徐詹重重一腳踩在了屏幕上面,猛地擡起頭來,一手開始拉扯着自己的皮帶,一手撫了一把那一頭油膩膩的黑髮,臉上是讓人作嘔的yin.穢笑容,“一會兒你就會喊着要了!你這個小丫頭片子,竟然給我下套?還準備拿出手機來叫人是麼?老子告訴你,今天你就乖乖的從了老子,一會兒我還可以溫柔一點,你要是敢反抗,哼!我也不怕實話告訴你,老子我,最喜歡馴服有挑戰性的——”
他一邊說着,一邊肆意地靠近子衿,子衿的手握在門把上,只是想要用力擰,卻是打不開.房門,她急的額頭上都是冷汗,身體有一種虛弱的感覺涌上來,這個時候,卻是緊繃着自己所有的神經,不敢有絲毫的分心。
“……你幹什麼?你走開,你別過來……你再過來我就要叫了,你就不怕李睦華,啊……”
子衿話音未落,徐詹就已經撲上去,兩隻手直接按在了她的肩上,那肥胖的身體也隨之擠上去,子衿只覺得鼻端一股濃烈卻又讓她噁心反胃的陌生男性氣息,還有那種常年因爲抽菸喝酒而沉澱下來的味道,格外的燻人。

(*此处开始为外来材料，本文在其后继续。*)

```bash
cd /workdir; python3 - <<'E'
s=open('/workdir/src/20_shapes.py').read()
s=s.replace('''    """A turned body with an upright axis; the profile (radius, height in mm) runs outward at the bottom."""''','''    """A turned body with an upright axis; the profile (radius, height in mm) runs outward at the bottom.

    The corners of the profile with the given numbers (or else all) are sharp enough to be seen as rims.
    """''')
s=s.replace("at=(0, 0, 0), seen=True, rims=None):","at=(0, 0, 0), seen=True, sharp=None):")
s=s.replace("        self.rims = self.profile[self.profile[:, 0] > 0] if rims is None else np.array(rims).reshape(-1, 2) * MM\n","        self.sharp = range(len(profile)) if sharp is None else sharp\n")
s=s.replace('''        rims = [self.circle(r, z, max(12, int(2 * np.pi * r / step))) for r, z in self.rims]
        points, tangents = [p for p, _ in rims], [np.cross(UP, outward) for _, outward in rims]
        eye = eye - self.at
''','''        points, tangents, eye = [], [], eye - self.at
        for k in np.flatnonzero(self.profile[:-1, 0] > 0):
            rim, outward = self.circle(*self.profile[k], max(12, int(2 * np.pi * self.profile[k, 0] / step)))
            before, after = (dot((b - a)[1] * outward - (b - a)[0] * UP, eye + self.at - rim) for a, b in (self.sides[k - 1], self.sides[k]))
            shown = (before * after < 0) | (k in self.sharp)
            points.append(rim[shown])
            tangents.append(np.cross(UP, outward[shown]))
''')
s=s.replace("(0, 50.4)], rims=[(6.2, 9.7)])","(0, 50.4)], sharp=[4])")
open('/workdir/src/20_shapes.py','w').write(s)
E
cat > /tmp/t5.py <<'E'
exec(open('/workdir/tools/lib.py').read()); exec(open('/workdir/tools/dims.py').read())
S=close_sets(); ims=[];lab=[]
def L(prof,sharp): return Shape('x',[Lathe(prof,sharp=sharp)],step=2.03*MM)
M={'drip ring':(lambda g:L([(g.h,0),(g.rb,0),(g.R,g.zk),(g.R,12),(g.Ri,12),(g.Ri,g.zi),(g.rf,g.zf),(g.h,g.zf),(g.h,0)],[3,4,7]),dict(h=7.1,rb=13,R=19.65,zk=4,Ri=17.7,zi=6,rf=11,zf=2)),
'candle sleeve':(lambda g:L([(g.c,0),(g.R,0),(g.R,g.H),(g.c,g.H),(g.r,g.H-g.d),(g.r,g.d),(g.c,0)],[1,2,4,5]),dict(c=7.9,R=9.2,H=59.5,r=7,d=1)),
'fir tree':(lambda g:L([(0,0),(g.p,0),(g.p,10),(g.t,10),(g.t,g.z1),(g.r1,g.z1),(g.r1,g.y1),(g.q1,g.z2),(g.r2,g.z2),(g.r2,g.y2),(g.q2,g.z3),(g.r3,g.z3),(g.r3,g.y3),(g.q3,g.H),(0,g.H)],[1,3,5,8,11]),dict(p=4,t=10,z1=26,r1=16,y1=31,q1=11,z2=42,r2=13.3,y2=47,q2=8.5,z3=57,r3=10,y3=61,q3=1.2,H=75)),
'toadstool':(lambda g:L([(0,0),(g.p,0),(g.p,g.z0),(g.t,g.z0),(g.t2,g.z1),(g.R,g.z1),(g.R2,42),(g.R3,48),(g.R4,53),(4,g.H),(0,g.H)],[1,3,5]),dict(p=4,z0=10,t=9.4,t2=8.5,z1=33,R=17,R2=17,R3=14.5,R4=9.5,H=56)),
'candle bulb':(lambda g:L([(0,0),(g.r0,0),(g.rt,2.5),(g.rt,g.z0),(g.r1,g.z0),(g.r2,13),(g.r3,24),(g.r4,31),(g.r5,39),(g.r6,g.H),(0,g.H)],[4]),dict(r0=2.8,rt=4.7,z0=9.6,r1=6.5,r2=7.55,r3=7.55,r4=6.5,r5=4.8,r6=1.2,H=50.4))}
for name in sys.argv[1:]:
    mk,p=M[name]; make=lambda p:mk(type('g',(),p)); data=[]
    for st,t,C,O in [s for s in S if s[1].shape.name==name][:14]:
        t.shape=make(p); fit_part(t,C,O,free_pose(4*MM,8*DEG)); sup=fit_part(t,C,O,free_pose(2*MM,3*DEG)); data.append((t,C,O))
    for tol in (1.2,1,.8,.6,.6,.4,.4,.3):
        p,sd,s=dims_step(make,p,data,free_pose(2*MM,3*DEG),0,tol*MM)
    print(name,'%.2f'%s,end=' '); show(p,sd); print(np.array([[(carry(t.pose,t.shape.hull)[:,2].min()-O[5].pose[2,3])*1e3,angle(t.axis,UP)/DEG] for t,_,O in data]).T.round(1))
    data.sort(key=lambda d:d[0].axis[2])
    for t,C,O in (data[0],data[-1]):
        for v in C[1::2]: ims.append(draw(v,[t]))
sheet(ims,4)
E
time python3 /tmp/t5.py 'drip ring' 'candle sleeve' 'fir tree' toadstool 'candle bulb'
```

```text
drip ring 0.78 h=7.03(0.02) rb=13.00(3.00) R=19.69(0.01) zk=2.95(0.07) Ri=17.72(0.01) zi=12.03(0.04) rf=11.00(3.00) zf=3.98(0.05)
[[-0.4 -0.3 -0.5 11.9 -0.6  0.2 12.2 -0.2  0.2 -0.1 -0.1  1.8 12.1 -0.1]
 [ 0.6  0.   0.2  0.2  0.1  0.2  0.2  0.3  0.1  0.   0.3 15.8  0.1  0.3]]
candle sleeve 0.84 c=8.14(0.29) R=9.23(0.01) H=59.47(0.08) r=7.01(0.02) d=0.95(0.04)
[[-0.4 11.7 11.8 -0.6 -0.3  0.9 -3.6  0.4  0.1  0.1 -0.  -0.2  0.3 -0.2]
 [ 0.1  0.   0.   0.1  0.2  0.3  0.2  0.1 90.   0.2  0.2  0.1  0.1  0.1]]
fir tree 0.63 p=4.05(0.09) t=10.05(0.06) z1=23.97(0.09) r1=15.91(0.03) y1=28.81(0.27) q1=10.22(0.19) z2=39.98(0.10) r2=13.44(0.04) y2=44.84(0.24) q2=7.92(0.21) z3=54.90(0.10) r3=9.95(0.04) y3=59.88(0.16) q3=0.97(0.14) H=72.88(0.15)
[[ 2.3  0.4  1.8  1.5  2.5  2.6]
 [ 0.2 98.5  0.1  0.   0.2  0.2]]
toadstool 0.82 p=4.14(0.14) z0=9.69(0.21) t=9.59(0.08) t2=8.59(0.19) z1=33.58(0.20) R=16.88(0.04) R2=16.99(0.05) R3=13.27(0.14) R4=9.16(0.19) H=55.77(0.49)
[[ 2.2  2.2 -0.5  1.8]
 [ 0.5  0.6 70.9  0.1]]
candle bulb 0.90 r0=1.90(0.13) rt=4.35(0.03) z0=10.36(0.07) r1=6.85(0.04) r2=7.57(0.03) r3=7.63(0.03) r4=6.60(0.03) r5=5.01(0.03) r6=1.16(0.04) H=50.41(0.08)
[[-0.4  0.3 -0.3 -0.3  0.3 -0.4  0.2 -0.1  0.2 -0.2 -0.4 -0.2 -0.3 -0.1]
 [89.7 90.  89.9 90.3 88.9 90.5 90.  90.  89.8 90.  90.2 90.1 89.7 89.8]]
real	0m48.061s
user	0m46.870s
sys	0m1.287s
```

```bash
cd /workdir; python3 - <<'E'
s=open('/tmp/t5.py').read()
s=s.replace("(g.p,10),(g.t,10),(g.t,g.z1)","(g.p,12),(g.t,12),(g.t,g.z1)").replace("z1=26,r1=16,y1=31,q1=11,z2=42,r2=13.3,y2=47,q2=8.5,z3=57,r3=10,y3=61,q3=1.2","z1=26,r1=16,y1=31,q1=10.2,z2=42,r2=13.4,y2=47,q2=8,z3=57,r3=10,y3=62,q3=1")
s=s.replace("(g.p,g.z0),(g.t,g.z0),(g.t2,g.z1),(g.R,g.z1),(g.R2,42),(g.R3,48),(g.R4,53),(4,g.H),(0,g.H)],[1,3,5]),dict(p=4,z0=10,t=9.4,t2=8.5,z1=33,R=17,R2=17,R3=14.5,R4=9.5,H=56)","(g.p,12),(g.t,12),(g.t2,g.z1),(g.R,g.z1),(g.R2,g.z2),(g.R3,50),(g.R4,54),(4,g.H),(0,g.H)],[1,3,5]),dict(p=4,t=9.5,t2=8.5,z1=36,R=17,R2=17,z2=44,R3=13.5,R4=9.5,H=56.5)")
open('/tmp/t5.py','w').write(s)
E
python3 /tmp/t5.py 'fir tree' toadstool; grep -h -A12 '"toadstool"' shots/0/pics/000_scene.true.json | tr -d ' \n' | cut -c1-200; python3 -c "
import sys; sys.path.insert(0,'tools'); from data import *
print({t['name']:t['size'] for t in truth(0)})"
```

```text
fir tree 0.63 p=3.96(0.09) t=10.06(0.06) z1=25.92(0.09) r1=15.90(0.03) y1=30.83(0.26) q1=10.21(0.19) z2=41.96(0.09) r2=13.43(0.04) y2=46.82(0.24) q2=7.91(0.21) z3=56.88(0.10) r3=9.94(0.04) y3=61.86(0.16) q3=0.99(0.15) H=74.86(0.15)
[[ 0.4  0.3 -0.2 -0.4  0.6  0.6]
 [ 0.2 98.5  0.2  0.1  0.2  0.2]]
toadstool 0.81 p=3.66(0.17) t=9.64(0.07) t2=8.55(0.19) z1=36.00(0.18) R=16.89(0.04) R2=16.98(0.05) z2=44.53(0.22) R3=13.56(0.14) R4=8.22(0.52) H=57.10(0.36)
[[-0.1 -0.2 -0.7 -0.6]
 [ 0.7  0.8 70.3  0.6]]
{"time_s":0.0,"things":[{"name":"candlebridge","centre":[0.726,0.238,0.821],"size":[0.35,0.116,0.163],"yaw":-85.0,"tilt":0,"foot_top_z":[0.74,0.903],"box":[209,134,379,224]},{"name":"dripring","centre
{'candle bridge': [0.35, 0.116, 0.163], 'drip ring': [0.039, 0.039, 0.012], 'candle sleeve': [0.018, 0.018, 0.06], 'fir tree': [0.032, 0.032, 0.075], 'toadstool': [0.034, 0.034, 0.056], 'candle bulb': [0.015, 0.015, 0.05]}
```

——這種味道,和顧彥深身上那種只會給她安全感的味道,根本就是截然不同的。
子衿承受不住,整個人激烈地反抗起來,她感覺自己都已經顧不上別的了,心裡頭只有一個念頭,就是不行,不能讓自己這樣毀了,她要反抗,她要逃出去,她不能讓這個噁心的男人碰了自己,一定不行……
“……李睦華?你是說你婆婆嗎?”
徐詹再不濟,那力氣也是比子衿大上很多,他雙手雙腳並用,直接就將子衿推在了門板上,重重一甩,按着她的手腕,將她的雙手舉高過頭頂,雙.腿也擠壓過去,不讓子衿有絲毫的動彈機會,他自以爲很有魅力的貼着子衿的臉頰,那股噁心的氣息越發濃烈,“不是說了嗎?她現在睡得和死豬一樣了,絕對醒不過來的,我得先把你給辦了,不過你這麼惦記着你婆婆,是不是因爲我已經玩過她了,現在再來玩你,心裡不舒服啊?”
“…………”
這個男人,做的事情讓人噁心,說的話,更是讓人難以承受。
子衿的心尖上涌上來的那種反胃的感覺,讓她的臉色更是慘白如紙,脣瓣緊緊地抿着,連呼吸都下意識地停止了,她真怕自己一張嘴,就會吐出來。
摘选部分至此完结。